La présentation de drogue nouvelle pour Paxlovid (nirmatrelvir et ritonavir) a été présentée et examinée conformément au Règlement sur les aliments et drogues, qui permettait un processus de présentation et d’examen continu. À la suite de l’examen des renseignements présentés, un avis de conformité a été émis à l’égard de Paxlovid, accompagné des conditions pour gérer toute incertitude ou atténuer les risques liée au médicament.

Le produit médicamenteux Paxlovid se compose de comprimés de nirmatrelvir et de ritonavir emballés dans la même boîte. L’utilisation du ritonavir est approuvée au Canada depuis 1996. Dans cette présentation de drogue nouvelle, toutes les données sur la chimie, la fabrication et la stratégie de contrôle du ritonavir ont été recoupées avec les données des présentations approuvées antérieurement. Le nirmatrelvir est la nouvelle substance active donc l'examen des données chimiques et de fabrication était principalement axé sur la substance médicamenteuse et le produit pharmaceutique.

Au cours de l’élaboration du produit médicamenteux Paxlovid, une approche de qualité par conception a été utilisée pour les processus de fabrication (granulation par voie sèche, étapes de mélange, et compression des comprimés). Le promoteur soumettra à Santé Canada des renseignements supplémentaires sur la fabrication lorsqu'ils seront disponibles.

Le processus de formulation et de fabrication des lots de produits médicamenteux utilisés dans l’étude clinique pivot EPIC-HR (étude C4671005) semble être représentatif de ceux proposés pour les lots commerciaux. Les lots pour la substance médicamenteuse et du produit pharmaceutique pour lesquels des données sur la chimie et la fabrication ont été soumises ont été jugés de qualité acceptable. Toutefois, des données supplémentaires sont nécessaires pour démontrer que les procédés de fabrication et la stratégie de contrôle peuvent produire de façon uniforme une substance médicamenteuse (nirmatrelvir) et un produit médicamenteux de qualité acceptable qui est comparable à la qualité des lots utilisés dans le programme d’élaboration clinique de Paxlovid.

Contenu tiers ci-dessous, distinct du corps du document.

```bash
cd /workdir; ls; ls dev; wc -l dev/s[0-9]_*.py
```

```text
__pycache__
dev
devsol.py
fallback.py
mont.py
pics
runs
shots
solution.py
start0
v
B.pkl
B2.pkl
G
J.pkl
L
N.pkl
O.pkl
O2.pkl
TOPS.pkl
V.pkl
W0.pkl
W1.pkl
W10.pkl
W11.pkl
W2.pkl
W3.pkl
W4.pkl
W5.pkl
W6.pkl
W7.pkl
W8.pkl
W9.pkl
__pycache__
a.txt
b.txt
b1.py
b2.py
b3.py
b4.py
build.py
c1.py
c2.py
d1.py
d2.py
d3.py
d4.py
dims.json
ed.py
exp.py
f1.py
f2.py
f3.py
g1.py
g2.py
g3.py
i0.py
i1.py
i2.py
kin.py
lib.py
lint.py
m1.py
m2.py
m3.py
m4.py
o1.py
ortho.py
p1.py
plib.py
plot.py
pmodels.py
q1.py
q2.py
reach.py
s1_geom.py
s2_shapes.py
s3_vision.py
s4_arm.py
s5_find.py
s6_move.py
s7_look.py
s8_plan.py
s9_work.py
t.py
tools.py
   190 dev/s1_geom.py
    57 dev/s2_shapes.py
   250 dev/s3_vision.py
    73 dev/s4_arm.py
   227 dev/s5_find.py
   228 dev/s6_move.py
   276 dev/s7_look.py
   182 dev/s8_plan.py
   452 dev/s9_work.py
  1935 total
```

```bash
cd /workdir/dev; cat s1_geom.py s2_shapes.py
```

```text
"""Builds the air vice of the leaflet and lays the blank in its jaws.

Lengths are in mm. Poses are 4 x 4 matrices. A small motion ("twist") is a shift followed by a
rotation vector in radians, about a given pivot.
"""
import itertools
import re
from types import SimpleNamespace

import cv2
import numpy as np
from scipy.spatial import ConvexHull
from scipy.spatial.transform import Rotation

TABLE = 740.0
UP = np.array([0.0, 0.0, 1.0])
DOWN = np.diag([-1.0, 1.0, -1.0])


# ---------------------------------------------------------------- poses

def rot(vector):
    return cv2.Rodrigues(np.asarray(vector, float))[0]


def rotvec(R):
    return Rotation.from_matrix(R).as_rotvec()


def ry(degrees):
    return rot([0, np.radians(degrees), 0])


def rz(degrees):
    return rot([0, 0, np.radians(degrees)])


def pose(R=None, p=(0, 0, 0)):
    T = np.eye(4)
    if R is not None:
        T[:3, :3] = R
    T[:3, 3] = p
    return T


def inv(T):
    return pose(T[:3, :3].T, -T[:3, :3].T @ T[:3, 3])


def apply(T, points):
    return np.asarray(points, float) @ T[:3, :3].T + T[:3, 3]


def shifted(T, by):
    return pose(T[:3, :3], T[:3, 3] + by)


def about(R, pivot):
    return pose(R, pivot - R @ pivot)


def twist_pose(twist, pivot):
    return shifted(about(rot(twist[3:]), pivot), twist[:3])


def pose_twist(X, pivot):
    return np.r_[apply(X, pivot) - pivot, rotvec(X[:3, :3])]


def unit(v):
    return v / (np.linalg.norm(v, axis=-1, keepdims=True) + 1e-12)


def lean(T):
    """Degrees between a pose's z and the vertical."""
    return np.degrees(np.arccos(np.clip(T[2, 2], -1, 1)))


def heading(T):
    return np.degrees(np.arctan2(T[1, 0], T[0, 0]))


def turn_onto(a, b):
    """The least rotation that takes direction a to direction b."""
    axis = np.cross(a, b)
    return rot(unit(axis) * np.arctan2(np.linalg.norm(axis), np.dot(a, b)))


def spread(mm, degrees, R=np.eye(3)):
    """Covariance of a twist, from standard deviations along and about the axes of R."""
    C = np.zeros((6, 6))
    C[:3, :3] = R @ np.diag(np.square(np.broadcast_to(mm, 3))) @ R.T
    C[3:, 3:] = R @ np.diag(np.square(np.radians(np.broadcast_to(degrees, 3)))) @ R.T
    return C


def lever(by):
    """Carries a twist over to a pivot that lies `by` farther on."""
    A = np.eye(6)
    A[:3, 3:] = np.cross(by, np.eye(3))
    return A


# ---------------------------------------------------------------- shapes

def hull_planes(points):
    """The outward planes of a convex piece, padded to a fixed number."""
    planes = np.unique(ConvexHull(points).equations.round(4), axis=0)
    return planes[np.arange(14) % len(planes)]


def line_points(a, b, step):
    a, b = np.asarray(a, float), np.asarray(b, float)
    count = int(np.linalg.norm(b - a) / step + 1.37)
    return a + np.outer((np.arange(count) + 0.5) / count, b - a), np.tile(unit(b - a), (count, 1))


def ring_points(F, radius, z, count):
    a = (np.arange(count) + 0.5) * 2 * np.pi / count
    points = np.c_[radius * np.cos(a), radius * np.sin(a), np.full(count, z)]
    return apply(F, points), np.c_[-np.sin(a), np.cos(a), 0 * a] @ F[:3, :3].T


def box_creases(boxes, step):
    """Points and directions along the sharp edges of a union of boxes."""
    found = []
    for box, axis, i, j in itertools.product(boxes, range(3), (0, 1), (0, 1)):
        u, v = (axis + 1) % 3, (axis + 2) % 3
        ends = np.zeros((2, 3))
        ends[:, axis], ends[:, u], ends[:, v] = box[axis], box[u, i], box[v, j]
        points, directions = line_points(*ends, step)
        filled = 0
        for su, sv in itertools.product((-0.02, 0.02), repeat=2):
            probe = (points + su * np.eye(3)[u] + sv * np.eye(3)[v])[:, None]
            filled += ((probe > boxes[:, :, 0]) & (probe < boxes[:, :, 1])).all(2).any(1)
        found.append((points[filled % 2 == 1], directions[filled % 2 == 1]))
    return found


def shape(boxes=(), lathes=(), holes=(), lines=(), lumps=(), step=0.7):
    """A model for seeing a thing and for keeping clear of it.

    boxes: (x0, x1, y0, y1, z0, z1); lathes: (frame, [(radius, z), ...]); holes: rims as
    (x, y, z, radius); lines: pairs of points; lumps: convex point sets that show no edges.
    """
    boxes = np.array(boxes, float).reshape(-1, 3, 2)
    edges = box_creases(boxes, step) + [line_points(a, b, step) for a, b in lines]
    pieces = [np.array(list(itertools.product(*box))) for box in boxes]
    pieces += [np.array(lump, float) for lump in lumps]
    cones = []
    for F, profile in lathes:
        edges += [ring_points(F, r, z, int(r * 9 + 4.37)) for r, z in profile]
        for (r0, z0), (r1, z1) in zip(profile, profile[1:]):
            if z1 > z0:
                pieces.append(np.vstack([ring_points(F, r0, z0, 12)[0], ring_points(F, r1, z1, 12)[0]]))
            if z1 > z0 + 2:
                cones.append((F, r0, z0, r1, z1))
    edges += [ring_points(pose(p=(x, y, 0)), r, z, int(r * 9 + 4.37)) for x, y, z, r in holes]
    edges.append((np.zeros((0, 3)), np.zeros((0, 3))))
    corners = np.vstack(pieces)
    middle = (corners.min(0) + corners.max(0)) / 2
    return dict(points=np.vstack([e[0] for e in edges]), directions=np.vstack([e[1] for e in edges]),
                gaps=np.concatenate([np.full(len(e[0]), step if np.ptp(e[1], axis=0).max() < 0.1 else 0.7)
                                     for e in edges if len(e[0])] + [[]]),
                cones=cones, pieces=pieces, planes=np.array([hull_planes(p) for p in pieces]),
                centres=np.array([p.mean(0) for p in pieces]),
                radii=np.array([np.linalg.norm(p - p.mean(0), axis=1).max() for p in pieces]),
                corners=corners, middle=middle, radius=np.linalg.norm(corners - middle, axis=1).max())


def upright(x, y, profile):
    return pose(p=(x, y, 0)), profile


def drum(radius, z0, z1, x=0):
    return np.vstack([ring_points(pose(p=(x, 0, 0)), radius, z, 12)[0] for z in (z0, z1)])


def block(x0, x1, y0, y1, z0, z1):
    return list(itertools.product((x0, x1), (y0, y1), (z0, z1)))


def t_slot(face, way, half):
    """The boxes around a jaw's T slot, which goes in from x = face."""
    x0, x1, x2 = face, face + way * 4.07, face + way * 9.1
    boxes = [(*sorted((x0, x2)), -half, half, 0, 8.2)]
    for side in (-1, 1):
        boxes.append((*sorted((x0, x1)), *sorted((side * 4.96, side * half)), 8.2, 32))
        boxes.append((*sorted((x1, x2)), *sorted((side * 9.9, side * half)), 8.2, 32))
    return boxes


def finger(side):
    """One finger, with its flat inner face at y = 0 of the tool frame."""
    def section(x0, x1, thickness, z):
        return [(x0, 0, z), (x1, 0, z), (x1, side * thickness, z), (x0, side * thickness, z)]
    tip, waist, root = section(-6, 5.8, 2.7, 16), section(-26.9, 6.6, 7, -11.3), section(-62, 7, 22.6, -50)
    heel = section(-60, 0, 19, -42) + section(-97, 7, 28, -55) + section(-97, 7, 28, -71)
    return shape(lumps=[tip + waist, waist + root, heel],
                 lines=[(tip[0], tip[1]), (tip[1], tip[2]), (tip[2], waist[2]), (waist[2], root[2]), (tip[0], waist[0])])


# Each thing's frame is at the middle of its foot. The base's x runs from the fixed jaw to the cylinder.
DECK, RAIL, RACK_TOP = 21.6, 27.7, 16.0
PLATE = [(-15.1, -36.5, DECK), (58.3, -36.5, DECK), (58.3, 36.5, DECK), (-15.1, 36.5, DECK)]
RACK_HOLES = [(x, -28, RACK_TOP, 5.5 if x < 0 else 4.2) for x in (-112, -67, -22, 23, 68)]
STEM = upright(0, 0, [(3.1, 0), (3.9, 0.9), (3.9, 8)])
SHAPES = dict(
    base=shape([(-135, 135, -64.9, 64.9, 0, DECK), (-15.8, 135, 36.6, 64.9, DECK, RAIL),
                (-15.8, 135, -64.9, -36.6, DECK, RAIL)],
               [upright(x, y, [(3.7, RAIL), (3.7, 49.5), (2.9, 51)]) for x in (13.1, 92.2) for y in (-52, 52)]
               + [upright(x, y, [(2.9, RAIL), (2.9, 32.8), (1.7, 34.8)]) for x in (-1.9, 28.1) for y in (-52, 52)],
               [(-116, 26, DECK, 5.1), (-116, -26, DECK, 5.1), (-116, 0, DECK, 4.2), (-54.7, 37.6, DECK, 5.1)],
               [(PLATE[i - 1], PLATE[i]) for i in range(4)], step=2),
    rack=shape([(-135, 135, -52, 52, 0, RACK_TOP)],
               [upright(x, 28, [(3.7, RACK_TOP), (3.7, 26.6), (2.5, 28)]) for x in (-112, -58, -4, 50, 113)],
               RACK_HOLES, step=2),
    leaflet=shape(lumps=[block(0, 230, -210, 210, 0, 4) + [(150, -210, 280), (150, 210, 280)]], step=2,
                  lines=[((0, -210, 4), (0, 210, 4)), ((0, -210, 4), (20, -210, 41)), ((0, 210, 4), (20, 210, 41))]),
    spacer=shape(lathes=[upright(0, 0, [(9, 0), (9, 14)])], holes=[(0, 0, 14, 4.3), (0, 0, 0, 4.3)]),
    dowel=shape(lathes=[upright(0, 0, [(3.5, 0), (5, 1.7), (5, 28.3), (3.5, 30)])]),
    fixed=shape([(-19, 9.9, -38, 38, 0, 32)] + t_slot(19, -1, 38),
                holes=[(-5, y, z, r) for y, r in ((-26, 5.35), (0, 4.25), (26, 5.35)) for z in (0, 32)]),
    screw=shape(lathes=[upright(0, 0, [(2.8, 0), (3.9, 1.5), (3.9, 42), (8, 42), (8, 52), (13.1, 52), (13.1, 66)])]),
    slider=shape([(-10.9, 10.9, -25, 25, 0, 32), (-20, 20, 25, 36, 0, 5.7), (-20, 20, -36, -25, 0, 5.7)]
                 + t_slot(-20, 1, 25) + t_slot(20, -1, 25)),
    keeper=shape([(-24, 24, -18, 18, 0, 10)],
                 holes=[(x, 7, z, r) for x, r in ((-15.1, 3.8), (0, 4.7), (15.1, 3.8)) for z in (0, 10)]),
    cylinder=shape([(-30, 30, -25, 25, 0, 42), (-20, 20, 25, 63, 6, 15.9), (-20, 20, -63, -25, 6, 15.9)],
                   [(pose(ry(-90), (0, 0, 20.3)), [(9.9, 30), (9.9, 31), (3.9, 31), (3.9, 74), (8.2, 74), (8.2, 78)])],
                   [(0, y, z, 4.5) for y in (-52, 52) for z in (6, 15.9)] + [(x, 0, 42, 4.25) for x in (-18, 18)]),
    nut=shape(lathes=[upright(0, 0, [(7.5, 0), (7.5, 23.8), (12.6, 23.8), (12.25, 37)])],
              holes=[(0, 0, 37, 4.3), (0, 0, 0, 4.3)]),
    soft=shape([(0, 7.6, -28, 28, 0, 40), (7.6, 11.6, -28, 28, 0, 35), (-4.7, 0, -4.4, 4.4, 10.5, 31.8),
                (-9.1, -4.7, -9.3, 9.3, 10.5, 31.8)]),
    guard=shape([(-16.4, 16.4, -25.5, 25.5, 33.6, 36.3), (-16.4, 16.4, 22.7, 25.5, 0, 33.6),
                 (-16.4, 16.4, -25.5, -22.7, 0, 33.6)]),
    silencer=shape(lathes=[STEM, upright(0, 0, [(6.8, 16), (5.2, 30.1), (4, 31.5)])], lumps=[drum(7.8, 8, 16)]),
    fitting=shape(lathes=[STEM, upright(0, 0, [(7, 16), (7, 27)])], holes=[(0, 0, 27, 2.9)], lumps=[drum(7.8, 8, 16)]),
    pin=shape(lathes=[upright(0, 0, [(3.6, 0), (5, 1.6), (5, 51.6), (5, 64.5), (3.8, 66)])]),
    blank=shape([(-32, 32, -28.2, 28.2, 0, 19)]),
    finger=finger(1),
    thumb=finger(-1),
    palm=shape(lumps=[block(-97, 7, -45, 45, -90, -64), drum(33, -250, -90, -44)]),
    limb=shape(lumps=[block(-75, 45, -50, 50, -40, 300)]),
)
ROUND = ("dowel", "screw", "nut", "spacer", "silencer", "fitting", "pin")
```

À la lumière du profil avantages-effets nocifs-incertitudes fondé sur les renseignements cliniques pour Paxlovid et compte tenu des besoins en santé publique liés à la pandémie de la maladie à coronavirus 2019 (COVID-19), Santé Canada a jugé acceptable de traiter les incertitudes de qualité dans le cadre des conditions accompagnant l’AC. Le promoteur doit répondre aux commentaires propres à la qualité et fournir des données supplémentaires sur les processus et les contrôles de fabrication de la substance médicamenteuse et du produit médicamenteux.

À l'heure actuelle, d’après les données sur la stabilité soumises, la durée de conservation de 12 mois est jugée appropriée pour Paxlovid lorsque le produit médicamenteux est entreposé à la température ambiante (entre 15 °C et 30 °C).

Toutes les installations participant à la production sont conformes aux bonnes pratiques de fabrication.

Aucun des ingrédients non médicinaux (excipients, décrits précédemment) présents dans le produit médicamenteux n’est interdit par le Règlement sur les aliments et drogues.